— Да ведь это… воды там одной на две недели езды. Утонет — и телес не найдем…
— А кому на роду что написано… Подожди, вот к осени вернется.
— Тогда и до новой внучки будет недалеко.
— Ха-ха-ха! Ур-р-ра!..
VI. Жнитво
В Покровске, на самом берегу Волги, стояли и стоят столетние осокори, высоко протянув в небо зеленеющие руки, вот под ними в Покровске каждое лето к петрову дню собирались тысячи жнецов и жниц. Их привозили сверху купеческие дешевые пароходы, привозили перевозы из Саратова, привозили тысячеголовыми стадами, жадными и упорными. На пароходах жнецы ехали на палубах, вперемежку с тюками шерсти и крепко пахнущих кож, бочками масла, с кулями крупы или ящиками щепного товара, ехали, набиваясь на нары, спали врастяжку на корме, прямо под свежим волжским ветром. И матросы на привалах будили их ногами, хлопая баб по бедрам, а мужики при этом смотрели испуганно и серьезно, не решаясь заступиться.
Так съезжались на жнитво — пышные именины земли — русские крестьяне, покорные, молчаливые, все выносящие, чья жизнь похожа на траву в поле — бесшумно цветущую, бесшумно увядающую. Она — эта жизнь — как дым на ветру. День, два, три, неделю сидели жнецы здесь, в Покровске, под осокорями, разморенные бездельем и зноем, ждали нанимателя. Здесь бывали саратовцы, симбирцы, рязанцы, даже владимирцы, где «через версту — деревня». Раз в году их выбрасывали тесные, голодающие внутренние губернии, выбрасывали сюда, на ловлю заработков, для мужика умопомрачительных. Пестрой оглушающей толпой толклись они на берегу: бабы — в белых поневах, рогатых кичках, в рубахах с красными прошивками, мужики — в посконных рубахах и посконных портках, все — в лаптях или босиком. В эти дни они ели чуть-чуть — корочку черного хлеба. Вечерами по всему берегу горели костры, над кострами чернели котелки, в них кипела вода с горсточкой пшенца, привезенного из дома, сбереженного в дни крутого голода, там, дома, чтобы вот здесь, перед тяжкой рабочей страдой, не потерять богатырского вида, не показать, что бесхлебная зима вытрясла силы.
Утром на базаре появлялись наниматели: немцы-колонисты, хохлы-хуторяне, приказчики с хуторов и имений, — народ важный и важничающий, потому что за ними сила — деньги.
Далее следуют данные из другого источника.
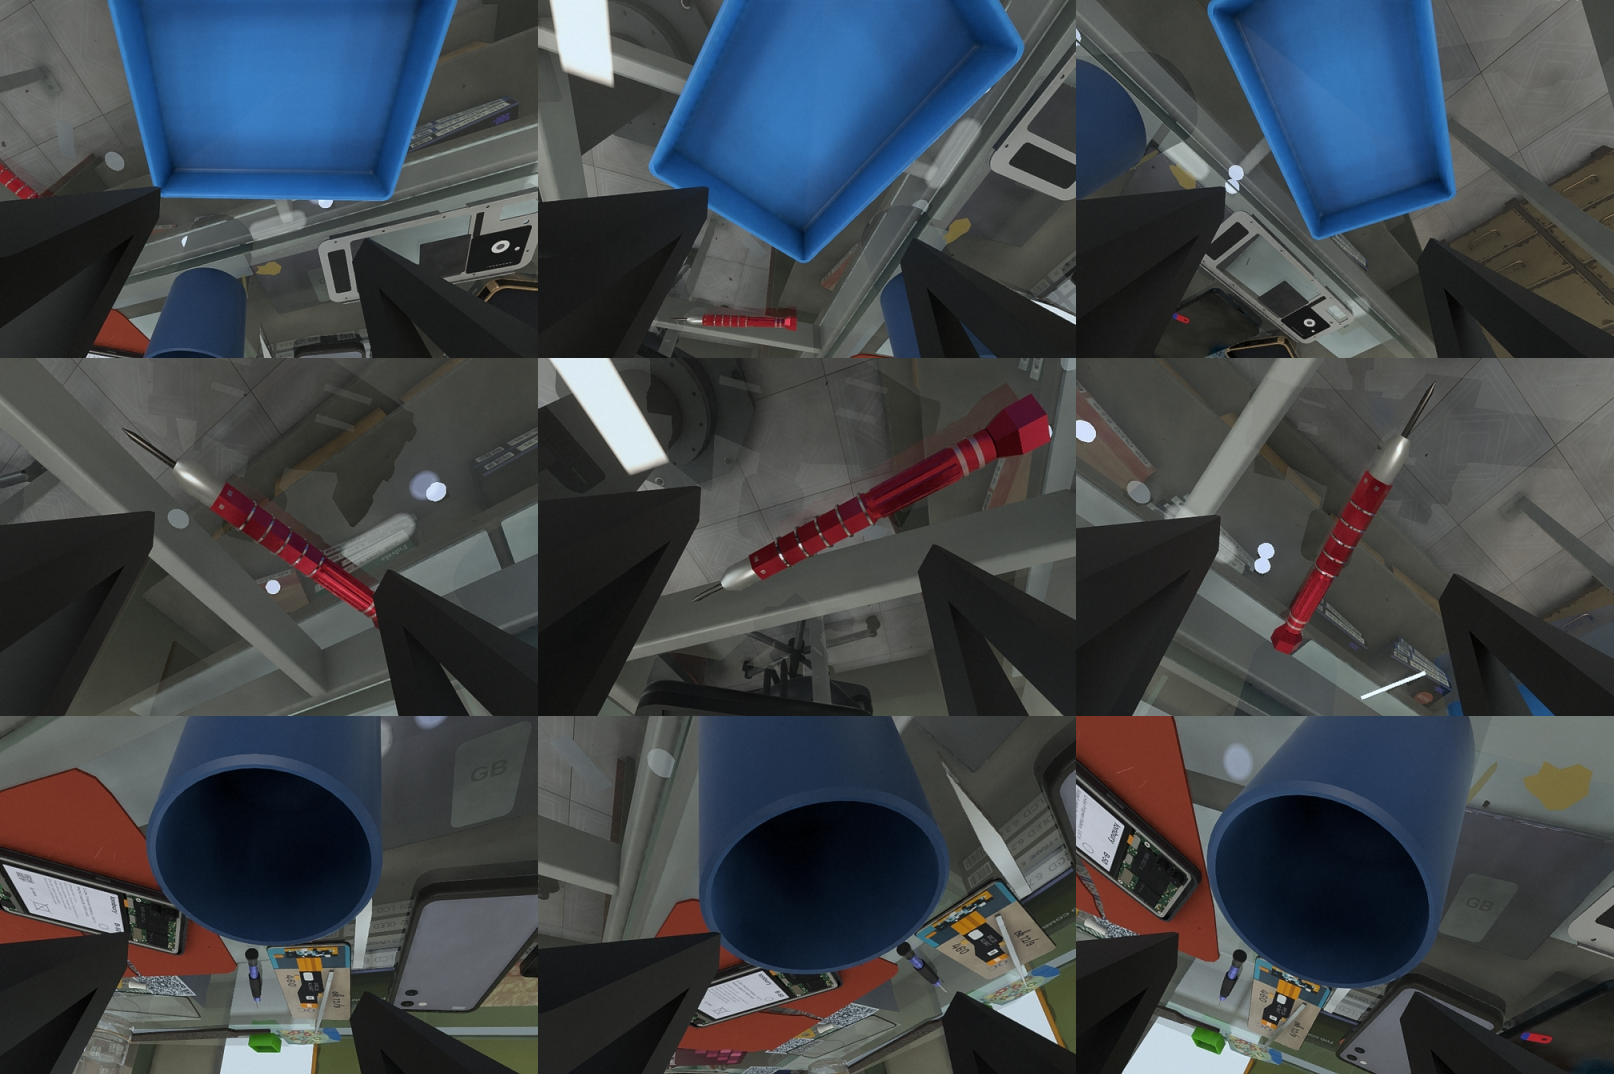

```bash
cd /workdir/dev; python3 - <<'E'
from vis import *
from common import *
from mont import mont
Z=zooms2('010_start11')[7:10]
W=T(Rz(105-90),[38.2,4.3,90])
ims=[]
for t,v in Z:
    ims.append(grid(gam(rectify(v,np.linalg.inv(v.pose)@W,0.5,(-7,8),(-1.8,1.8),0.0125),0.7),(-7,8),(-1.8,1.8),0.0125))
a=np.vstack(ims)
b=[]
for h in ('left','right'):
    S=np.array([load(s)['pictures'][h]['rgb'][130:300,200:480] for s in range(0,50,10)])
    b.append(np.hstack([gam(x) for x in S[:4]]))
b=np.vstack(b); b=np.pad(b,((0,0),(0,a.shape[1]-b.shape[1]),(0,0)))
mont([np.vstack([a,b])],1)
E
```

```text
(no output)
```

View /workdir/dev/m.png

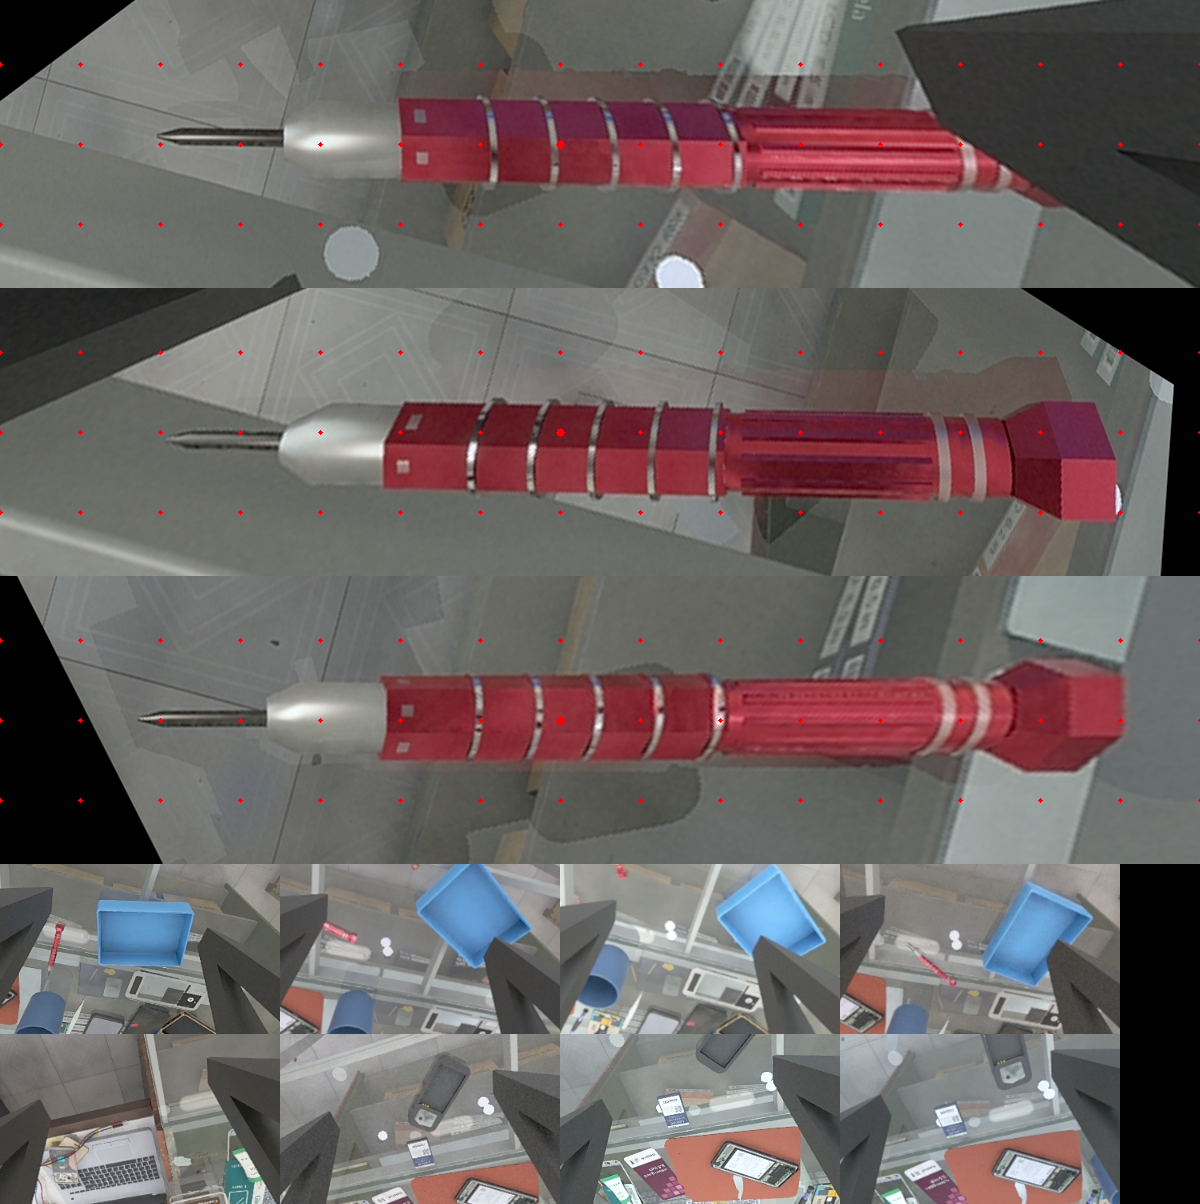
Все они, в сапогах, в картузах, пиджаках, с кнутами, — обязательно с кнутами в руках, а немцы с длинными трубками в зубах, — ходили, высматривали. Их тотчас венцом окружали эти холщовые лапотники.
— Нас бери, хозяин, нас! Мы — дешевые.
Наниматель важно оглядывал их, иногда бросал:
— Сколько?
— Шесть целковых с десятины.
Наниматель презрительно осматривал их и шел дальше. Но на него крепче наседали.
— Ну, ты по-божески. Сколь даешь? Говори свою цену.
Наниматель молча поднимал руку вверх с тремя растопыренными пальцами. Буря криков взметывалась до неба.
— Что ты, дьявол толсторылый, аль на тебе креста нет? Живоглот! Разбойник!
— Убить его мало!
А тот шел, чуть усмехаясь, поглядывая презрительно.
Но кто-то рваный, изъеденный нуждой до собачьих морщин, пробирался к нему, хватал за руку:
— Даешь пять?
— Даешь четыре с половиной?
— Даешь четыре?
— Не даешь? Ну, дьявол с тобой, иди!..
Тогда наниматель оглядывался, искоса осматривал крикуна, говорил:
— Три с четвертью. Крикун бросался к нему:
— Четыре без четвертака.
— Ты подумай, сто десятин.
— А-а-а, за три с полтиной.
В толпе вскипало негодование.
— У-у, дьявол, цену сбивает! Дать бы ему выволочку!
Но наем уже шел вовсю и по три с полтиной за десятину. И уже, только нанявшись, продавшись, спохватывались: не поговорили о харчах.
— Смотри только: чтобы харчи хорошие, по-божески…
Нанимались охотнее к немцам и к хохлам-хуторянам: «Те хоть пищей не обидят», и только по необходимости шли в имения и хутора к купцам, где «приказчики — сплошь живоглоты».
А звонкие, повелительные голоса кричали тут, там — в разных местах:
— Ну, кто к Зеленову? Кто к Андронову? Отходи сюда!
И толпа густо шла за повелительным криком.
— Вы?.. Сколько вас? Двести семьдесят? Вы на Караман пойдете.
— А нас куда?
— Вы к Красной Балке.
— Так к кому же это? К Зеленову или к Андронову?